The city is hoping to use one-time revenue from the sale of the Ambulance Squad Building to reduce the increase, Kahn said. Council, which also serves as the city’s Redevelopment Committee, designated the building a redevelopment area earlier this year following the demise of the Volunteer Ambulance Squad. City officials said they would soon issue a request for proposals from commercial developers with a minimum bid amount of $250,000.

 

The city used revenue from the May 2012 sale of land in the Egg Harbor North redevelopment area to bolster last year’s budget, but the city had only $84,500 to apply to this year’s budget, Kahn said.

The end of year accelerated tax sale ensured that Egg Harbor City collected 99-percent of taxes due in 2013.

Expenditures were flat across the board, with minor decreases for police, public works and court employees, but the savings were offset by minor increases in insurances and electric. Court revenue and the cost of pensions was reduced by $29,422 Kahn said. The introduced budget does not contain revenue received last year from grants and FEMA reimbursements.

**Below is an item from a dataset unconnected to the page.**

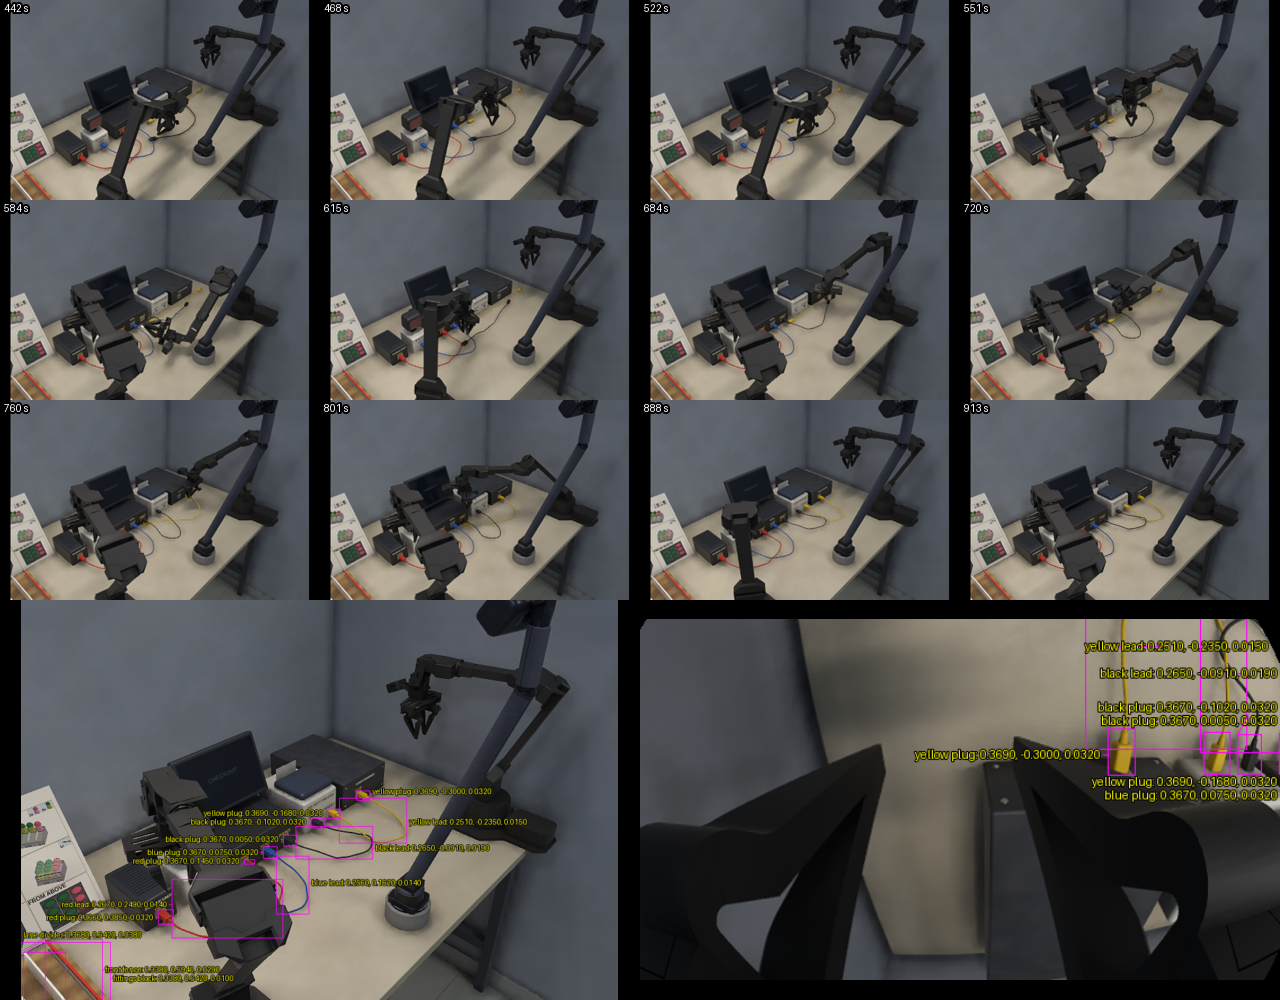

The council also passed a capital ordinance appropriating $17,000 for police safety equipment, a metal detector for the court and a plow and leaf box for the Public Works Department.

Additionally, the council approved a new salary ordinance setting police salaries and salary ranges for Teamsters and non-bargaining personnel. The ordinance allows city officials to hire new personnel and pay them within the approved salary guide without having to introduce a new ordinance each time someone is hired. The last salary ordinance was passed in 2008.

Higher level police officers, including sergeants, lieutenants and captain, will get a 1-percent increase in 2015 and 1.5-percent increase in 2016, after their 2-percent increase this year.

Several non-bargaining positions, including the administrator post, were eliminated. Salary ranges for some positions remained unchanged or were reduced. More than a dozen were increased slightly.